Стив вернулся к плите, за чем последовал перестук ящиков с кухонными приборами.
Мысли Кэт не покидало безумное сморщенное лицо Мэтта Халла: даже прибытие Стива не изгнало призрак этого дряхлого человека с растрепанными волосами. Он стоял в дверях своего серого домика, нервно оглядывая улицу, а потом Кэтрин увидела в зеркале заднего вида, как он закрыл входную дверь, снова отгородившись от деревни. Мэтт провел здесь всю жизнь, но теперь не жил, а прятался; острый страх окончательно свел с ума этого взрослого мужчину.
Его идеи, сновидения или как бы ни называлось то, что послужило вдохновением для фантазий Мэтта, перемешавшихся с теорией заговора и паранойей, были пугающими и зачастую несвязными. Уходя, Кэт посоветовала ему сходить к доктору, зная, что Мэтт этого не сделает.
В искренности его рассказов об угрозах она не сомневалась: настоящий ужас трудно подделать, но именно такой ужас Кэтрин видела в глазах несчастного. Мэтт Халл не стал называть имен и других подробностей, но, насколько поняла журналистка, он утверждал, будто группа местных жителей терроризирует его уже несколько лет. Все эти годы он выполнял их требования, бросив парапланеризм и оставаясь на земле.
Некоторое время мысль о том, что над Мэттом издеваются, расстраивала Кэт больше, чем рассказы о мистическом влиянии пещер, но затем он намекнул, будто стал свидетелем двойного убийства.
Это до сих пор не укладывалось в голове. Бред о плохих снах и «наваждении», просочившемся из пещер, она могла выдержать, но убийство? Это он точно придумал.
О местах, лежавших между Диллмутом и Брикбером, она знала очень мало. За все время, что Кэт жила в Девоне, там не произошло ничего (кроме раскопок в пещере), заслужившего бы места в новостях. Кэтрин не припоминала даже мелких преступлений, не говоря уже о том, в чем ее пытался убедить Мэтт Халл. Работа ее была связана с престижными живописными туристическими местами – Саут-Хэмсом, Дартмуром и некоторыми частями Северного Девона. Поэтому по дороге домой после интервью Кэт размышляла, почему Шейла никогда не заказывала репортажа о поразительном возрождении Редхилла?
«Пока пещеру не открыли, их, красных людей, тут никогда не бывало».

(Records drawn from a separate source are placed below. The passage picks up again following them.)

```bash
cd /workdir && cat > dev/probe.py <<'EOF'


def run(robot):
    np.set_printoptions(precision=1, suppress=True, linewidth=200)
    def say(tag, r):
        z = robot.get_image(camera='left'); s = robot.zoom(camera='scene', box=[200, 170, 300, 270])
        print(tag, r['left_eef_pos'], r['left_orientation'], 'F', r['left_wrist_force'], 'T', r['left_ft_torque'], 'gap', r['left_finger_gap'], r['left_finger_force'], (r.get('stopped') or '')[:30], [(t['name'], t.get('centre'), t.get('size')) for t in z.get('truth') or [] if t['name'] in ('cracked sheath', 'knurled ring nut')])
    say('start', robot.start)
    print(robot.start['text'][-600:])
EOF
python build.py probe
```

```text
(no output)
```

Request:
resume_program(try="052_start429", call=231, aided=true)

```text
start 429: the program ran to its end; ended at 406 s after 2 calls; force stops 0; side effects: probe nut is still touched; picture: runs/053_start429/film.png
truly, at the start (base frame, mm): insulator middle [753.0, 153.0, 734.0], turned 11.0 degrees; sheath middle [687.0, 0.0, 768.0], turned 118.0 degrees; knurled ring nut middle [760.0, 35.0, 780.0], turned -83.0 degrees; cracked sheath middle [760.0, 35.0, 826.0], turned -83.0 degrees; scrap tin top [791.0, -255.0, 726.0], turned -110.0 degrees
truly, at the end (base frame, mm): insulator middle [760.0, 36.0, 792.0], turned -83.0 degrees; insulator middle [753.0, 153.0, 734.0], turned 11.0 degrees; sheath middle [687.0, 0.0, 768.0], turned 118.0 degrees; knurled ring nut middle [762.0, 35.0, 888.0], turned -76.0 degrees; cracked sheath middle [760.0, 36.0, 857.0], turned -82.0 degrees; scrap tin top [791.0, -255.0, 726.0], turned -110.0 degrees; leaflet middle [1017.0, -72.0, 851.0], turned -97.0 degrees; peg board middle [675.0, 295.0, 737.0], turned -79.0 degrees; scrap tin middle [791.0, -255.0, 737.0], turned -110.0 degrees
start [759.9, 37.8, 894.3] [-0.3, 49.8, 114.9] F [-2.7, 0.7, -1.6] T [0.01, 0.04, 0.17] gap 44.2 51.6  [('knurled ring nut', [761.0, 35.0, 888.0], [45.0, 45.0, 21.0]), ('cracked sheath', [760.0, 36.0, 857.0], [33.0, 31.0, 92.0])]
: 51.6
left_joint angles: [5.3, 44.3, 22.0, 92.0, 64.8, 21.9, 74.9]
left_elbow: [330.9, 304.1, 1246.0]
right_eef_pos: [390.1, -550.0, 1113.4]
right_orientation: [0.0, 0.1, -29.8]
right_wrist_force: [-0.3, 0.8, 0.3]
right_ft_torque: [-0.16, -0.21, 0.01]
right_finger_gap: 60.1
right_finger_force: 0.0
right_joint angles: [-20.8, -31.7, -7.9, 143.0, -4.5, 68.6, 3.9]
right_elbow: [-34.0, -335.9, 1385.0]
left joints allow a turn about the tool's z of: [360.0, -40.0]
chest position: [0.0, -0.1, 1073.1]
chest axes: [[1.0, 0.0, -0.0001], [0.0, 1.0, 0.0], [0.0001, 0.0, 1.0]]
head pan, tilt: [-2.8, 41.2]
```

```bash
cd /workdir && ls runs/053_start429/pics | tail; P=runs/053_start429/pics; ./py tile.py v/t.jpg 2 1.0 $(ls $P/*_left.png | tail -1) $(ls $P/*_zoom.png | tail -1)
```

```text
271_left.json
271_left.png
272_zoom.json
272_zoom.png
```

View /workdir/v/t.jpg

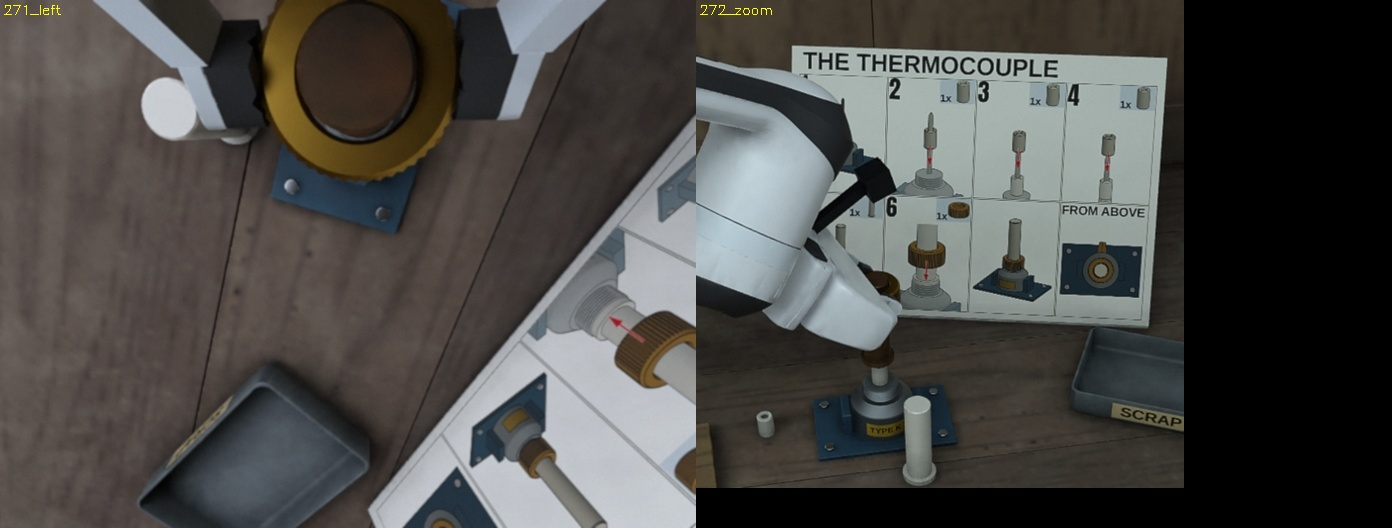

Да, в Брикбере и Редхилле появилось и еще кое-что новое – в том числе и для Кэтрин: те, кого Мэтт Халл называл «красные люди». Именно к ним в конце концов привел его беспорядочный рассказ.
История того, как он впервые увидел этих странных существ, оказалась самой необычной из всех, что Кэт приходилось слышать в своей журналистской карьере до сих пор, – тем более что человек, рассказавший ее, признался и в навязчивом желании причинить вред, возникающем каждый раз при виде возможной угрозы. Подобное Мэтт еще не испытывал (во всяком случае, так он утверждал):
– Иногда так и краснеет перед глазами. Бывает и по нескольку часов в день. Так скрипел зубами, что два сломал. – Тут Кэт чуть было не схватила пальто и не побежала прочь.
Ярость – естественная реакция для того, кто находится в опасности, и она же – симптом депрессии. Однако рассказ Мэтта о том, как «красные люди» напали на палатку туристов, оставил Кэт в совершенном недоумении. Она не получила от Мэтта разрешения записать интервью, но, когда история приняла особенно зловещий оборот, незаметно включила на телефоне диктофон, а перед обедом заново прослушала записанное во второй спальне, служившей Кэтрин кабинетом:
– Они, эти красные люди, спустились по склонам в Слэгкомбе – неторопливо так. Просто сходились, пока не окружили тех двоих внизу, и вся долина стала как яма, ловушка, куда упали двое животных. Я оставался в воздухе, потому что то, что делалось внизу, мне не нравилось.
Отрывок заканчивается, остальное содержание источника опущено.